Is a Voluntary Exit Incentive Plan Right for Your Organization?

Although it’s not something HR relishes, sometimes an organization needs to cut personnel numbers. When faced with this daunting task, many employers use exit incentives. At the Ogletree Deakins 2019 Employee Benefits and Executive Compensation Symposium, employment attorneys Stephanie Smithey and Nonnie Shivers explored the ins and outs of designing a voluntary exit incentive program.

Initial Considerations

Smithey and Shivers began their discussion by noting that when considering the use of an exit incentive, an employer first needs to evaluate what business goals it wants to achieve. Then it may first want to determine whether a voluntary program will achieve those goals since many employers want to see if a voluntary plan will work before considering an involuntary option.

When deciding on the best plan design for your organization, it’s a good idea to compare the differences between involuntary and voluntary exit plans, according to Shivers and Smithey.

Involuntary Plans

Under an involuntary exit incentive plan, an employer:

  • Cannot consider age;
  • Has a goal of reducing its headcount or eliminating positions and/or functions; and
  • Can base selection on nondiscriminatory objective factors and, if needed, subjective factors.

An employer also has control over the size of the group and the employees selected, but must consider whether the plan has a disparate impact on protected groups.

Although involuntary plans are often used to decrease headcount and/or payroll, they may also reduce morale in your organization. They also are likely to increase concern over lack of job security in your remaining employees.

Voluntary Plans

With a voluntary plan, an employer:

  • Can consider age;
  • Is not required to eliminate positions or reduce headcount; and
  • Can base the incentive on eligibility criteria (e.g., age, years of service, grade, and position).

However, Smithey and Shivers noted that since there is limited control over size and no control over selection, you might still need a reduction in force (RIF) if your goal is headcount reduction. This means that you may still have to end up terminating employees who considered the voluntary exit incentive but decided to stay.

According to Smithey and Shivers, voluntary incentive exit plans are typically used to address changing skills that are needed to perform work or the lack of opportunity for employee advancement. They noted that voluntary plans are usually implemented when an organization wants people to retire or needs to initiate turnover in the workforce.

Voluntary plans are helpful because they reduce the likelihood of potential discrimination claims, and are usually well-received by employees. They are often good for morale because employees have control over their decision-making.

More Plan Design Considerations  

Smithey and Shivers next discussed some other important plan design considerations, including:

  • Whether the program needs to be established as an ERISA plan;
  • How to incorporate retirement incentives; and
  • How to coordinate health coverage incentives.

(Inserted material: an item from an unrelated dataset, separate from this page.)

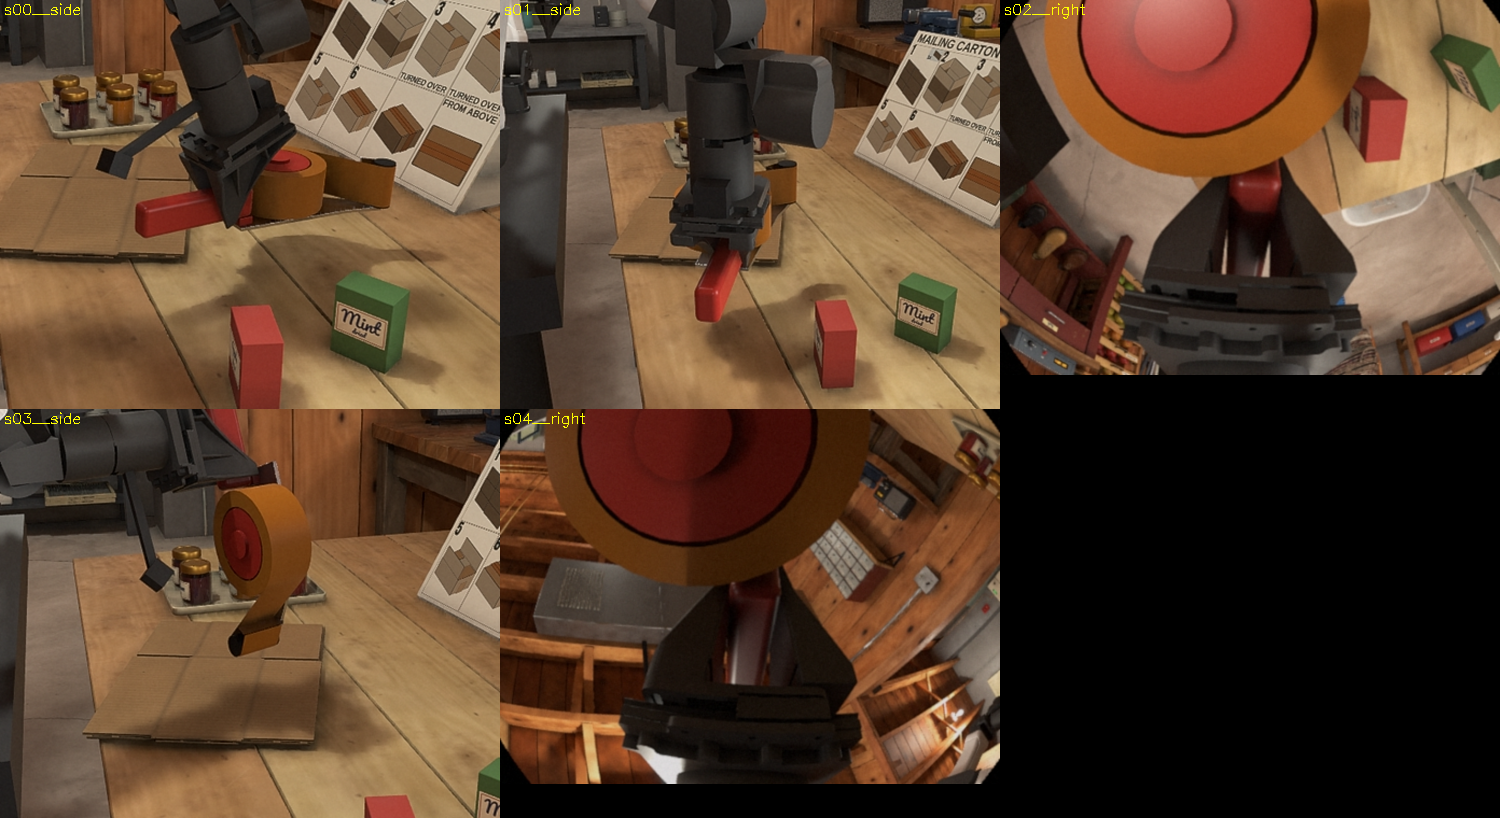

They stressed that it is important for an employer to think about the health benefits it is adding to its incentive program and make sure to consider:

According to Smithey and Shivers, one of employees’ biggest hang-ups about accepting a voluntary exit incentive is when they aren’t eligible for Medicare yet and are worried about their health coverage if they leave the organization. This means an employer may need to develop some kind of bridge coverage for employees until they can go on Medicare.

Additionally, employers that implement an exit incentive plan must also make sure it is compliant with the Age Discrimination in Employment Act (ADEA), the Worker Adjustment and Retraining Notification Act (WARN Act), and any other applicable federal, state and local laws.

Drafting Documents and Communications About the Plan

Once an organization decides to implement a voluntary exit incentive plan, it next must think about drafting applicable documents (e.g., a plan document, an election form and a waiver and release) and communicating the plan to its workforce. Smithey and Shivers noted that an employer will want to:

  • Create a detailed timeline for rolling out the plan;
  • Announce the plan to the workforce; and
  • Hold a Q&A informational session for employees.

Key Takeaways

Finally, Smithey and Shivers provided the following key takeaways for employers considering an exit incentive plan:

  • Really think about your business goals;
  • Consider the pros and cons of a voluntary vs. involuntary plan;
  • Establish eligibility around organizational goals;
  • Determine what benefits are needed to incentivize participation in the plan;
  • Design plan documents and communications considering both legal compliance elements and what will incentivize employees;
  • Create a timeline with tasks and responsible individuals;
  • Stick to the plan; and
  • Remember that communication, planning and execution are critical.